Леопард может прикинуться мёртвым и часами неподвижно лежать поблизости от тропы к водопою. Но стоит только ступить на тропу оленю или косуле, как пятнистая кошка оживает и мгновенно кидается на свою жертву.

Охотятся леопарды ночами и всегда в одиночку. Их добычей становятся чаще всего старые и больные животные: олени, косули, горные козлы.

Пятнистый олень

У пятнистого оленя золотистый, красновато-бурый мех, а спина будто присыпана снежинками, поэтому он и зовется пятнистым. Головы стройных красавцев-оленей увенчаны ветвистыми рогами, которые они ежегодно сбрасывают. Весной рога у оленей вырастают вновь. Самки оленей – оленухи – безрогие.

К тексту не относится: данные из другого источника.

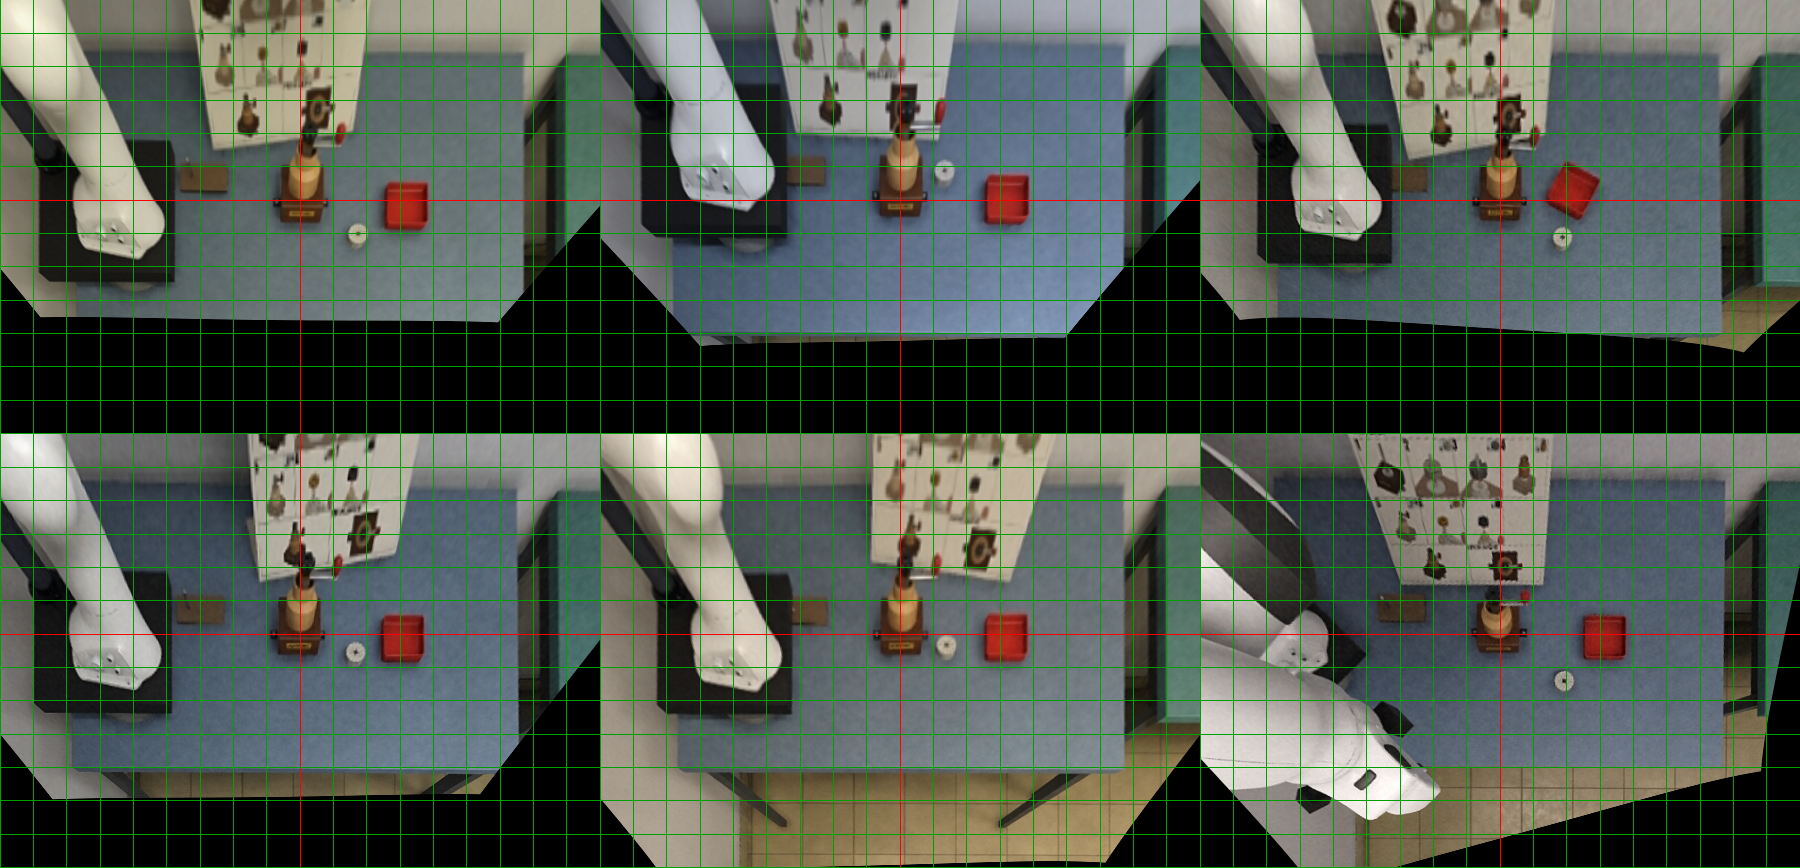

Стада пятнистых оленей пасутся в долинах рек, в широколиственных лесах и предгорьях. Олени едят травы, щиплют листья кустарников и деревьев, в особенности они любят жёлуди.

В мае у оленух появляются на свет оленята. Заботливые и чуткие матери прячут своих малышей в высоких травах и кустарниках. Среди зелени и солнечных бликов оленят трудно заметить хищникам – волку, тигру или леопарду. Как только голенастые оленята перестанут сосать материнское молоко, подрастут за лето и научатся бегать, оленухи приведут их в стадо.

Красный волк

В Уссурийском крае красный волк – редкий зверь. Встречается он только в горных лесах. У этого хищника шерсть рыже-красная, густая и длинная, а хвост пушистый. Морда узкая. Уши большие и острые. Внешне он похож как на волка, так и на крупную рыжую лису. Да и по размерам он представляет нечто среднее между ними. Лапы, низ туловища и кончик хвоста у него белые.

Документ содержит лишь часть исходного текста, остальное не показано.